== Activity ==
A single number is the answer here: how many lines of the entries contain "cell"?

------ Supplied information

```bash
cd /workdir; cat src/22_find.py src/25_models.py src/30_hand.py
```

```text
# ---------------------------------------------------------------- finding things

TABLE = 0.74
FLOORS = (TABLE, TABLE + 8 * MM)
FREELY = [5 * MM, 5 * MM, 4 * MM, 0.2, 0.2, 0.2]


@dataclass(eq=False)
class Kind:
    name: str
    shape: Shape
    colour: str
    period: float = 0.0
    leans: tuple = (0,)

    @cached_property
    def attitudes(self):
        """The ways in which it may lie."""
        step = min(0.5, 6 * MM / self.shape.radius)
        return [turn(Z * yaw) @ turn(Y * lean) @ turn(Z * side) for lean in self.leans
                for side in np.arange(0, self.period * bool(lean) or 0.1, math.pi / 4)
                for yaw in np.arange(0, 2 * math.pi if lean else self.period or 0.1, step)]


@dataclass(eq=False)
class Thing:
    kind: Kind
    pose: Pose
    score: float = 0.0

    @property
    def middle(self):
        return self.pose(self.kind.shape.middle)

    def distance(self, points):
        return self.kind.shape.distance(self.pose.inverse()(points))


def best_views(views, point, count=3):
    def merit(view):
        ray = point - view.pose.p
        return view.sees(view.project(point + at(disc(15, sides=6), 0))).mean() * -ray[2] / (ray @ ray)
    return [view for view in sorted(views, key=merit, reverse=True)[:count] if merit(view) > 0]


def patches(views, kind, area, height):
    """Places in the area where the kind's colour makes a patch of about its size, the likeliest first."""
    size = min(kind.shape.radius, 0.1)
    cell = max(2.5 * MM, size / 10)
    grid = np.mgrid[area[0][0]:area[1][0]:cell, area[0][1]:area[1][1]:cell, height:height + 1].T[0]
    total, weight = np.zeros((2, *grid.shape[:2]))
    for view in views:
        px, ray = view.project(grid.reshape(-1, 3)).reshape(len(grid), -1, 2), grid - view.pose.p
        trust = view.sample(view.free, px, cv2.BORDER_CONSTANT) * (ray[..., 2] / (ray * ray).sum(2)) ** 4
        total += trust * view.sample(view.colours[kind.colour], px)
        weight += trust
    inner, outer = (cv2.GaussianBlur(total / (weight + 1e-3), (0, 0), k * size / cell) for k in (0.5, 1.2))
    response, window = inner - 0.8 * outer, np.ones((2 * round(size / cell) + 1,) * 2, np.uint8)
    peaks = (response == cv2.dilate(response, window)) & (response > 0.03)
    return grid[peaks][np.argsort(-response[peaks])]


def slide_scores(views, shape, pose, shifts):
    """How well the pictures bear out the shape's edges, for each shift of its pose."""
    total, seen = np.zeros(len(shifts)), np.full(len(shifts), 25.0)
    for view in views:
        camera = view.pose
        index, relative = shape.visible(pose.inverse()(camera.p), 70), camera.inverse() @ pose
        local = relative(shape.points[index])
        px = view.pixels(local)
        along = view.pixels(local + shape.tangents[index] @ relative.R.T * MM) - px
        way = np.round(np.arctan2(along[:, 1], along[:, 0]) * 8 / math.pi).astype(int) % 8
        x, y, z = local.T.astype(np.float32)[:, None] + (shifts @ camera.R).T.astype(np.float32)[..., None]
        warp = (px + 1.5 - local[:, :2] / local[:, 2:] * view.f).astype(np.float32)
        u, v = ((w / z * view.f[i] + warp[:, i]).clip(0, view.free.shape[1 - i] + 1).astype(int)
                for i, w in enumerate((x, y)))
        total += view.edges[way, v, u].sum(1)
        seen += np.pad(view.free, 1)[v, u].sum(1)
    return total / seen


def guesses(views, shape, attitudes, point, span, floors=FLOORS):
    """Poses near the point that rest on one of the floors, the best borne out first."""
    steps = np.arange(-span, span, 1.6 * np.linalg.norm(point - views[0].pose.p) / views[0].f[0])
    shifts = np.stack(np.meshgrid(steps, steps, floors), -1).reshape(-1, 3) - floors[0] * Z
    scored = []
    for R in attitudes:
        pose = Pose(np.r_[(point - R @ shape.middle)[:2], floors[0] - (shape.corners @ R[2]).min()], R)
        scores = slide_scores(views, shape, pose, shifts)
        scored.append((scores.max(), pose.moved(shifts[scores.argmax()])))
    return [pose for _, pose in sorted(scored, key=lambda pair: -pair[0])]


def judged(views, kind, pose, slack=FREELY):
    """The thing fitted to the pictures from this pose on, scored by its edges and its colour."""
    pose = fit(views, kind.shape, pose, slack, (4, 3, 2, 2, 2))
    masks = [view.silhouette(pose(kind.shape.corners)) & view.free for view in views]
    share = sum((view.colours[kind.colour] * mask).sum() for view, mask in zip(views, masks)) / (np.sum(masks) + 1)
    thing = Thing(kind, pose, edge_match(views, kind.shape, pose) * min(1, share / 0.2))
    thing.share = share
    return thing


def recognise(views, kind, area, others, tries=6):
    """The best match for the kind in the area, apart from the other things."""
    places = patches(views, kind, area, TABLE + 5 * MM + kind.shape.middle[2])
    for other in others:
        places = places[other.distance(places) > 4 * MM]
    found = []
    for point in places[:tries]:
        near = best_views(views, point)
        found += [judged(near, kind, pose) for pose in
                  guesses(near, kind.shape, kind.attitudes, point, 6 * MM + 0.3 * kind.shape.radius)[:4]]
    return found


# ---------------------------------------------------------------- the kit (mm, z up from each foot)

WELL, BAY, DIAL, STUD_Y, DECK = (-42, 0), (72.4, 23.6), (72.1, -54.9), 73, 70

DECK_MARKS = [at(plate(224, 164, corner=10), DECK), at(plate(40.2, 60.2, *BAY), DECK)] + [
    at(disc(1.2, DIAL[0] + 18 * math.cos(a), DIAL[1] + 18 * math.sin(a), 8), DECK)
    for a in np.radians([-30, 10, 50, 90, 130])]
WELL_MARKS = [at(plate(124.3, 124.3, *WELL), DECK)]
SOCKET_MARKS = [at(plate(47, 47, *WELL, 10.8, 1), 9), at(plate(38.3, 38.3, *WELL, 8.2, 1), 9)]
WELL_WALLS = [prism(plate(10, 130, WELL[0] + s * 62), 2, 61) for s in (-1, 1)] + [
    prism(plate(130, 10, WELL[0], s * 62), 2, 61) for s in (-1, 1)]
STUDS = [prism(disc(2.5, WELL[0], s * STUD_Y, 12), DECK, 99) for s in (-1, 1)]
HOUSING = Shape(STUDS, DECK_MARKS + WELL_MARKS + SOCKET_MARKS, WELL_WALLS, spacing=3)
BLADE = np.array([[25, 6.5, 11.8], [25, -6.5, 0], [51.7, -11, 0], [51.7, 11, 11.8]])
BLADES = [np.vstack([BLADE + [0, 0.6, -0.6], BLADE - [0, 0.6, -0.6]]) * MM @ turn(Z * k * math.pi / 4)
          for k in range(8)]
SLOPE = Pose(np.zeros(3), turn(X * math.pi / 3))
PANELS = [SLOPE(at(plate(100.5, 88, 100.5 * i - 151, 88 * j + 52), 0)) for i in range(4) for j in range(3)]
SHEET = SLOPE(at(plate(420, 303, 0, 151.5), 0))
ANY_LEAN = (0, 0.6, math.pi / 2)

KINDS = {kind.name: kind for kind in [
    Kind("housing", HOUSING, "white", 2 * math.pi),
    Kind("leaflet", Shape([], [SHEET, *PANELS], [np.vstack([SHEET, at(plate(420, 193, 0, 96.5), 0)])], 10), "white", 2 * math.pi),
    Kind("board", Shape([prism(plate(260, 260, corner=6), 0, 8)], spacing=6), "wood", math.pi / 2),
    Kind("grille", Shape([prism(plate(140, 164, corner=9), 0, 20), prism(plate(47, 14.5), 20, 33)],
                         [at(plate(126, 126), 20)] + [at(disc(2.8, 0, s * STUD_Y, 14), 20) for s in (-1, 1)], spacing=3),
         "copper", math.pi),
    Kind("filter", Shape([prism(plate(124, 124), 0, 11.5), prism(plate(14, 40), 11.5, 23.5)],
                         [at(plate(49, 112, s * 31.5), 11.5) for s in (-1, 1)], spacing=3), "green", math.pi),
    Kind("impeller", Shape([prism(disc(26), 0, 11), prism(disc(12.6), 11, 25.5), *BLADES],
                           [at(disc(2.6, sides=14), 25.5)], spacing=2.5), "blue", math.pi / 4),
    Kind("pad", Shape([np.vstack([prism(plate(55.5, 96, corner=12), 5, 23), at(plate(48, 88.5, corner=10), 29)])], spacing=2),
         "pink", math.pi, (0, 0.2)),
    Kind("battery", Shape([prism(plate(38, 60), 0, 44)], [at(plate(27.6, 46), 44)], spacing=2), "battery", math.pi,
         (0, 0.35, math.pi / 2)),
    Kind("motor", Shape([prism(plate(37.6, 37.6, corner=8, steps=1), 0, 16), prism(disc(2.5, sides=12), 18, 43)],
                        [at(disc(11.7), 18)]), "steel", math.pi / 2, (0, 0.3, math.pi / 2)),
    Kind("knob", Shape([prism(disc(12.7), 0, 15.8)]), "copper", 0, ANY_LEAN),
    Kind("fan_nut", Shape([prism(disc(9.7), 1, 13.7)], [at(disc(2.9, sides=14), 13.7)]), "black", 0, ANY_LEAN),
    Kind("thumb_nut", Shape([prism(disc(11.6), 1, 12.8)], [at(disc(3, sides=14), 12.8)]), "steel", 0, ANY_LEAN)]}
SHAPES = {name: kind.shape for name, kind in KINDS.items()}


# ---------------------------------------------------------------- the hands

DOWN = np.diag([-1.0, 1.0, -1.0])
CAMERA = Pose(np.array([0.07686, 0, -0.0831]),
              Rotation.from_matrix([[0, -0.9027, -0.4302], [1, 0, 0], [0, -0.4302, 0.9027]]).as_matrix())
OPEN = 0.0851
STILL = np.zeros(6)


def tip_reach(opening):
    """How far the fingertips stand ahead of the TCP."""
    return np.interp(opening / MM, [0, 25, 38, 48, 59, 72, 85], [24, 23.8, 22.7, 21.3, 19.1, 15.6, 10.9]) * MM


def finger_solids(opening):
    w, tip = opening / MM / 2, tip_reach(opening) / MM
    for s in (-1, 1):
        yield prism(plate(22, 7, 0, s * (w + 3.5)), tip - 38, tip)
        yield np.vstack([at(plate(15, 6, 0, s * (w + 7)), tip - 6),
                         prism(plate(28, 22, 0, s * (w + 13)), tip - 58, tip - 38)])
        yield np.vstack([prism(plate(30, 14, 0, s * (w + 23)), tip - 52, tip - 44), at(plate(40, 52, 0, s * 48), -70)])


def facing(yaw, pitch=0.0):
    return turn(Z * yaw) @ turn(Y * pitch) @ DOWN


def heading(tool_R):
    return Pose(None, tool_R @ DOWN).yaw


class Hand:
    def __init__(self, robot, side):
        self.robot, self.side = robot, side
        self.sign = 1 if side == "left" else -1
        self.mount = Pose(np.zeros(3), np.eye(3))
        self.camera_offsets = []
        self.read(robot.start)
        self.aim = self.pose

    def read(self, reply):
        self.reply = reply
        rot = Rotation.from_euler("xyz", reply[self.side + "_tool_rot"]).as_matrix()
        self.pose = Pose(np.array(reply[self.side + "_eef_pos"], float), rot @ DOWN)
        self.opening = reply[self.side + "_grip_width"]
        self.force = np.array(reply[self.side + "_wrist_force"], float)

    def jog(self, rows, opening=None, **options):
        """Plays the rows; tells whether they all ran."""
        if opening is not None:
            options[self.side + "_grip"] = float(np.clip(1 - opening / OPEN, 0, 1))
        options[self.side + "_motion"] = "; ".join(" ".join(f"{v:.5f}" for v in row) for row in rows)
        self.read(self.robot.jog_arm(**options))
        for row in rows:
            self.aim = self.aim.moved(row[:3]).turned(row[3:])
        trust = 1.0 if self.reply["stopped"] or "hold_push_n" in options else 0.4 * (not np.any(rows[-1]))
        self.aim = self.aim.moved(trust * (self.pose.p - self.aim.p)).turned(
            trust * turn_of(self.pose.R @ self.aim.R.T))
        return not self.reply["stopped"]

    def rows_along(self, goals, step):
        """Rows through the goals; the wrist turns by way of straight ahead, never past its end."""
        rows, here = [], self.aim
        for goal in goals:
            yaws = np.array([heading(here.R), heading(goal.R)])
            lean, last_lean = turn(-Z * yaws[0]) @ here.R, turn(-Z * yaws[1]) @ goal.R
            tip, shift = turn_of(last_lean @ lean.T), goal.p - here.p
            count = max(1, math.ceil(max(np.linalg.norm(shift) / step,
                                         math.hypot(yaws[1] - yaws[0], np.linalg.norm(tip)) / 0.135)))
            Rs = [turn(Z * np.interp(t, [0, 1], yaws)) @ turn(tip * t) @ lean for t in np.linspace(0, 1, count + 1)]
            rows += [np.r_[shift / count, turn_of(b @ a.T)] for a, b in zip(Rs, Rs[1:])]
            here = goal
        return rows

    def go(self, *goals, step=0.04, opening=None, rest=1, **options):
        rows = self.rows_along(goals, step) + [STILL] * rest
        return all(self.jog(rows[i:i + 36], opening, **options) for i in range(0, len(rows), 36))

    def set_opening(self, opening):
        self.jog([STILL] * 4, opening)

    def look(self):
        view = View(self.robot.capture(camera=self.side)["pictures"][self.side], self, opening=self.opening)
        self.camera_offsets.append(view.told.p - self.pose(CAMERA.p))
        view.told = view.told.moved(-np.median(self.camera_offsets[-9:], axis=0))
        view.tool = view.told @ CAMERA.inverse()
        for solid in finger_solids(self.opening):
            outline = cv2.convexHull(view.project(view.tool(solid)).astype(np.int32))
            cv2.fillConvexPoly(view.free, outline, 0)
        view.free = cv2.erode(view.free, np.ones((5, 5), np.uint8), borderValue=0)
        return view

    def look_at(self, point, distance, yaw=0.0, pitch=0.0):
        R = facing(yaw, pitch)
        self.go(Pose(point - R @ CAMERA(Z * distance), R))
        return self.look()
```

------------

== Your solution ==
4